燕はこれまでと違う、ギラギラとした目で、青い粉末【ミミズ】を眺めていた。今、映絵町内で増加傾向にある薬物依存。その際たるが、この【ミミズ】である。

「では、それを使えば…」

「くふふふ…早速、実験してもよろしいでしょうか、お父様ぁ!」

気弱な性格はどこへやら、稀代のマッドサイエンティストがこの燕という男である。


ーーーところ変わって、再び病院。


いまだ意識が戻らぬ炎の横で、ずっと付きっ切りの陸。父の言葉が頭から離れず、考えても考えても結論が出せずにいた。

「まだ炎にぃは生きてる...意識が戻ったら、絶対二代目としてがんばってくれるんや...それを一生サポートするのが俺の務めや...それが俺ら兄弟の夢やってん...」

すると静かな病室の空気をつんざくような、ぐぅぅという腹の音。

え?と陸が顔を上げると、そこには目を開いた炎がいた。


「炎にぃ!炎にぃ!!」

突然の陸の声に

「うるっさいのぉ...なんやしょぼくれよって...腹減ったわ」

と悪態をつく炎。

「何が腹へったや!!当たり前や!!炎にぃ、自分がどないなったんかわかれへんのか!」

涙を流しながら笑う陸に、炎は深くため息をついた。

「ホンマにすまん…わかっとる…今自覚した。

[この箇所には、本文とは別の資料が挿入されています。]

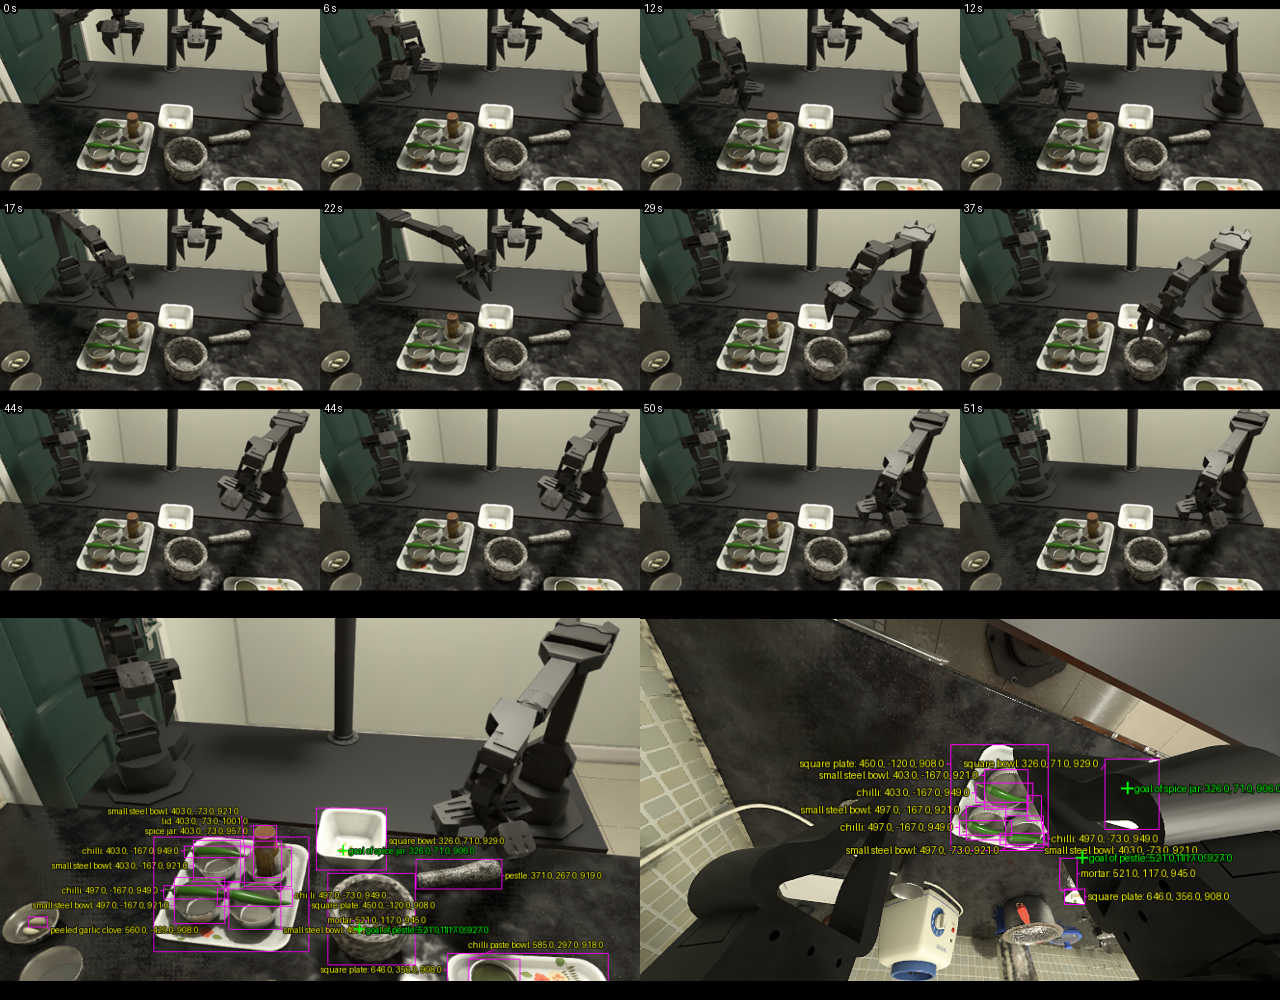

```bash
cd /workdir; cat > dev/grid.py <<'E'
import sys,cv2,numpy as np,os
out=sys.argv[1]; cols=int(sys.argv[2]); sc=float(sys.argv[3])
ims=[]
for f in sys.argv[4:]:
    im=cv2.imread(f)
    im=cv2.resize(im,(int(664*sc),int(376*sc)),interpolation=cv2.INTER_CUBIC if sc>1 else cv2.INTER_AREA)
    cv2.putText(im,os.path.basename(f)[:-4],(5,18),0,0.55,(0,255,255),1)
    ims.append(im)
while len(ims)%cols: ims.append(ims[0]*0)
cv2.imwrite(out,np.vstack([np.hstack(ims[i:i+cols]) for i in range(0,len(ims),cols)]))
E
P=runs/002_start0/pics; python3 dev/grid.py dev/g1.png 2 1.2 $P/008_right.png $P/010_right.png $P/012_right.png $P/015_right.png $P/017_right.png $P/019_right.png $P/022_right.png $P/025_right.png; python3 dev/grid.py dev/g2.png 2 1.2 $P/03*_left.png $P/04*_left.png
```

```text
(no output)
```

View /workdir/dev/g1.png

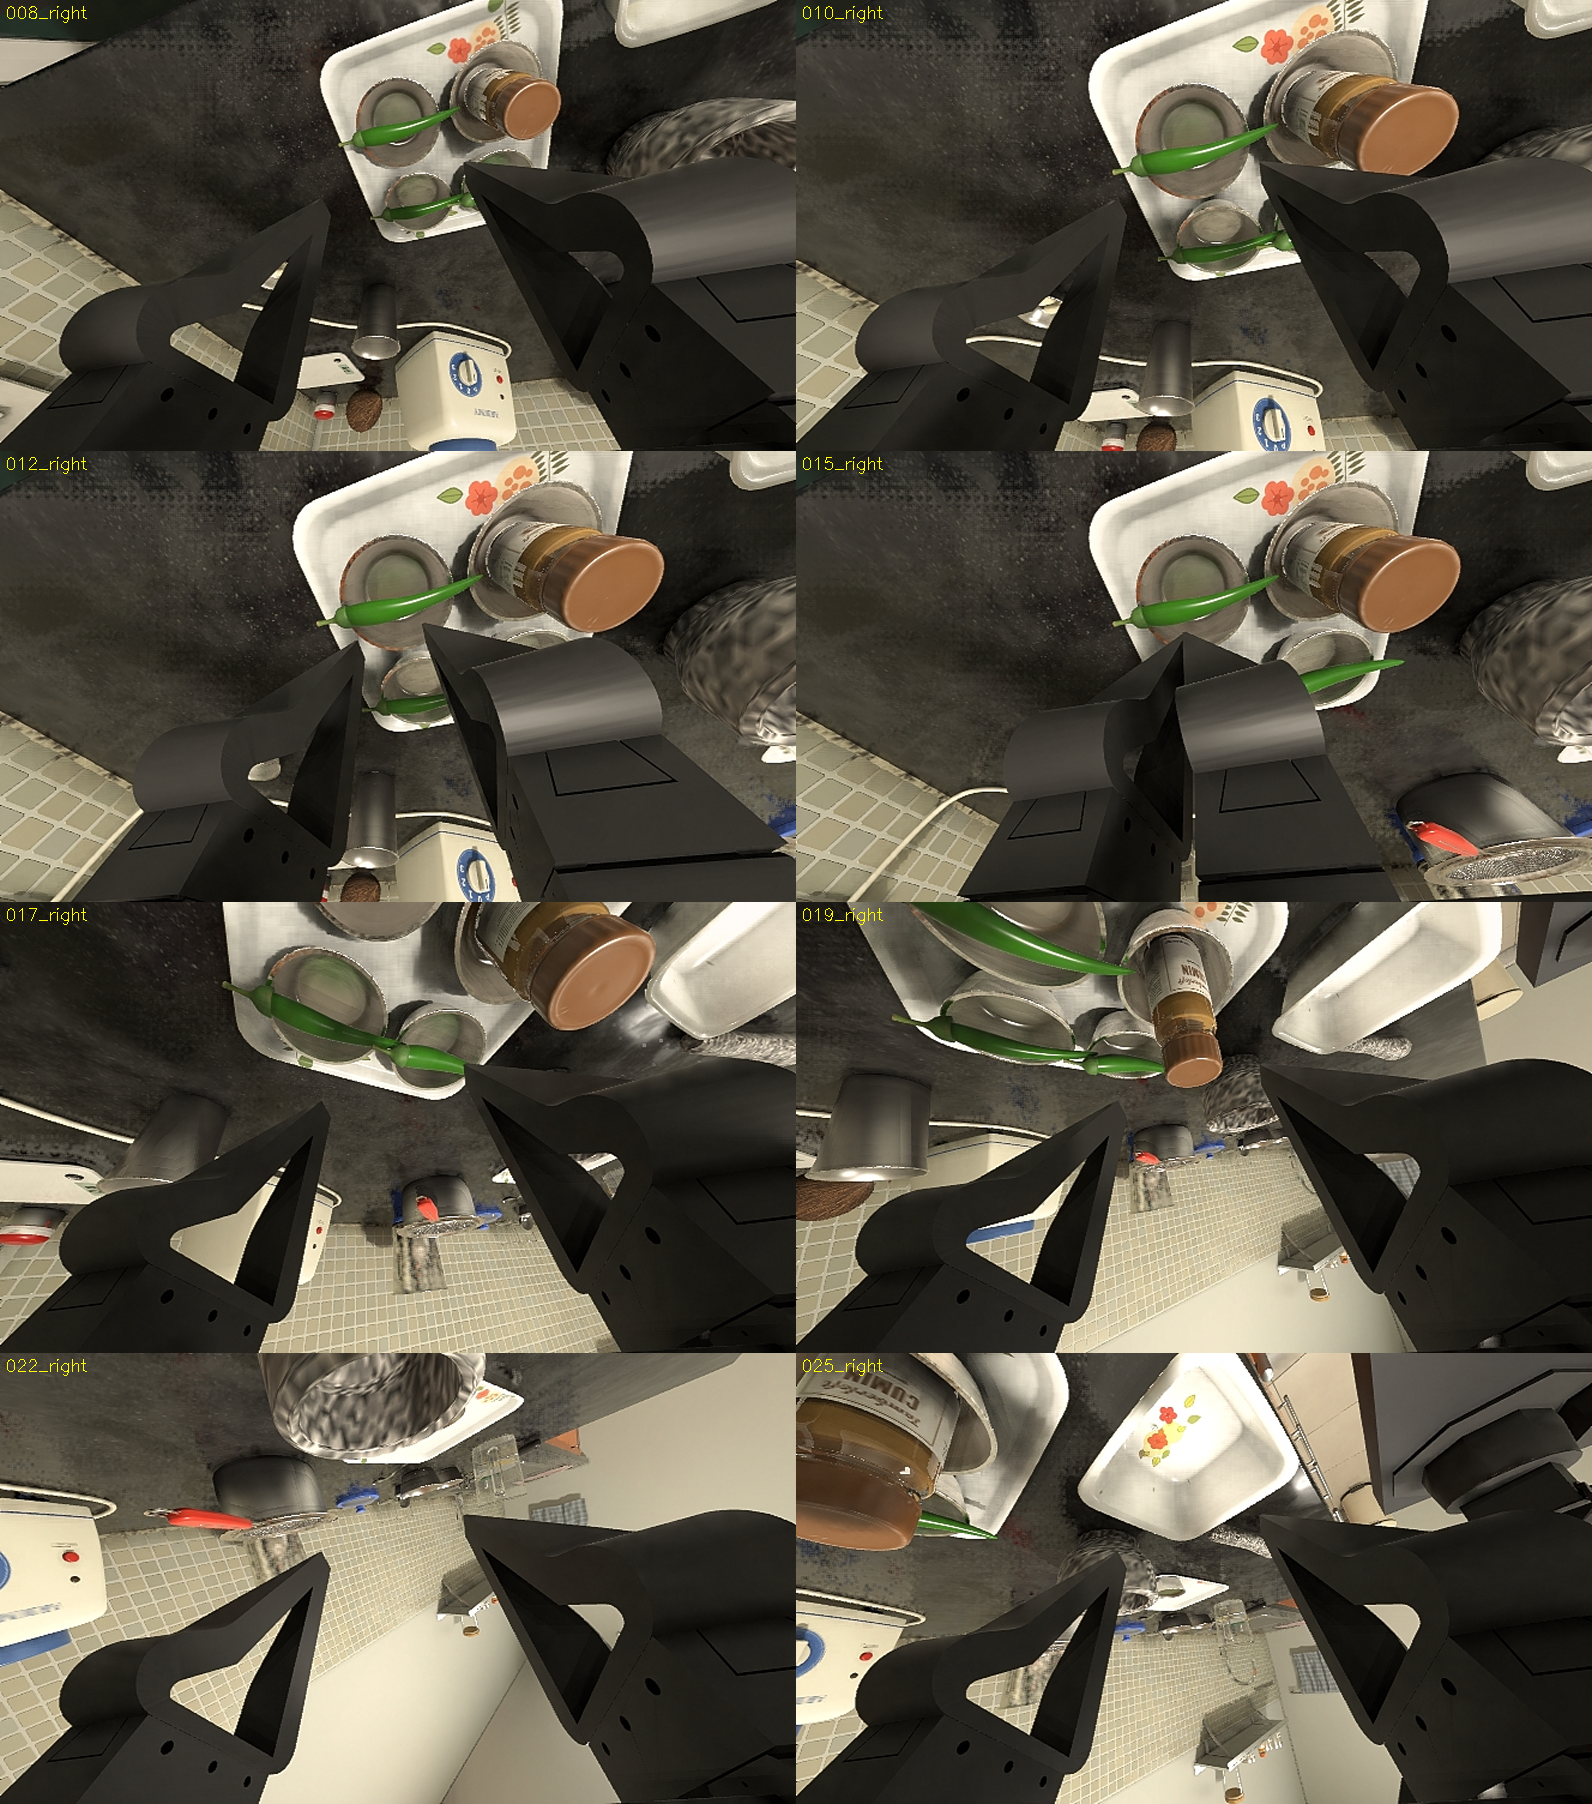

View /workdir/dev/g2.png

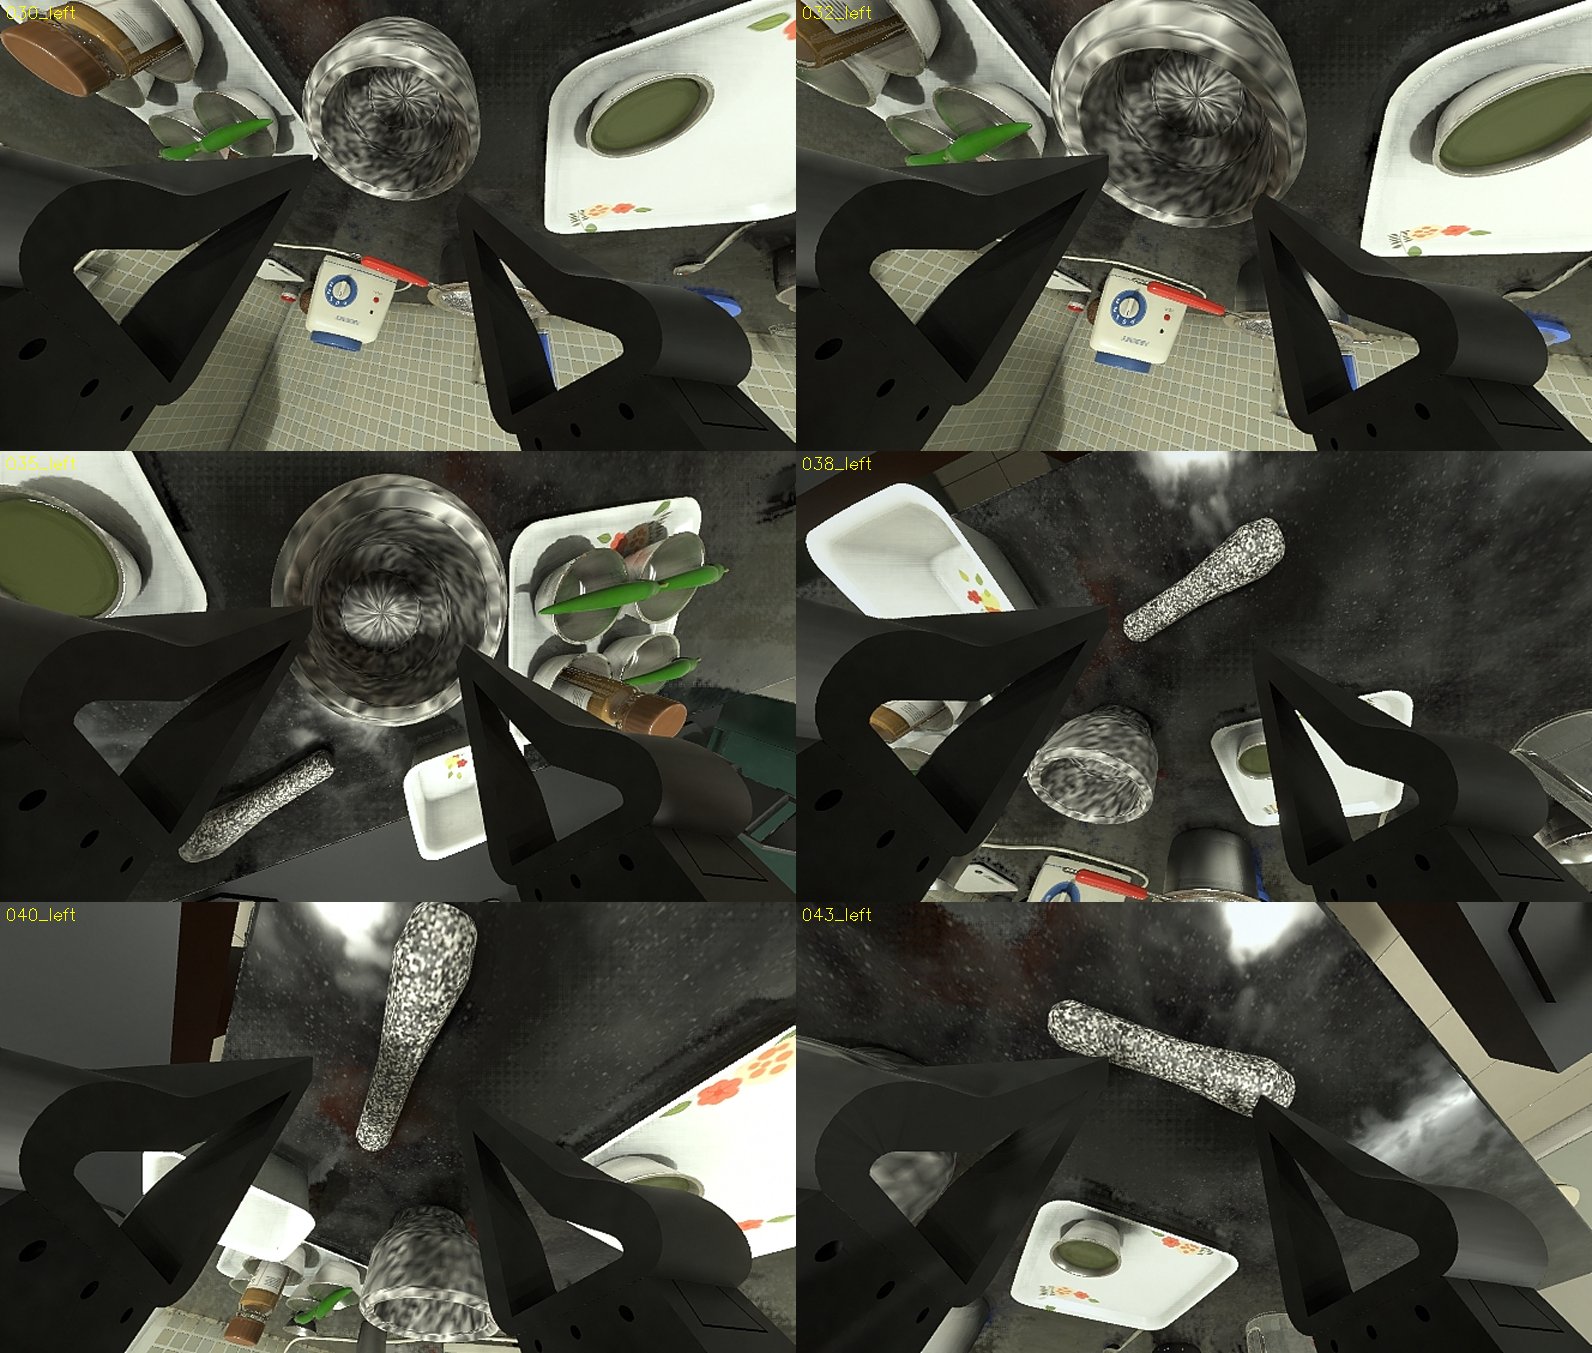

」

「ほんま何考えてんねん…もうちょい二代目としての自覚を…」

炎は陸に笑顔を見せ…涙した。


「どないしたんや、どっか痛い…」

「ごめんな、陸...俺...体動かせへんわ。」


そういうと、炎はすべての思いがあふれ出し、とめどなく涙を流した。

「…俺が不用意に出歩いたばっかりに…命狙われる立場やのに、自覚もなく……こんな男が二代目なんて…」

陸は力の入っていない炎の手を取り、

「炎にぃは悪ぅない……今犯人探しとる……あ、せや、炎にぃ!二代目として犯人探しの号令かけてやれよ!」陸は動けない炎を起こそうとした。


「………れ」

「え?炎にぃ?ほら、なに?」

「一人にしてくれ…」

陸は、炎のあまりにも気弱な姿に、陸は肩を落とした。炎は笑顔だが、何処と無く寂しい表情で、

「すまん……今日は、帰ってくれ……」

「………うん……」

今は炎も自身の体が動かず、動揺で不安定になってしまっているのだろう。しかし初めて炎は、どんなことがあろうと陸に『強い兄貴』を見せていたが、今回ばかりはできなかった。

陸は力なく病室のドアを開け、出て行ったのであった。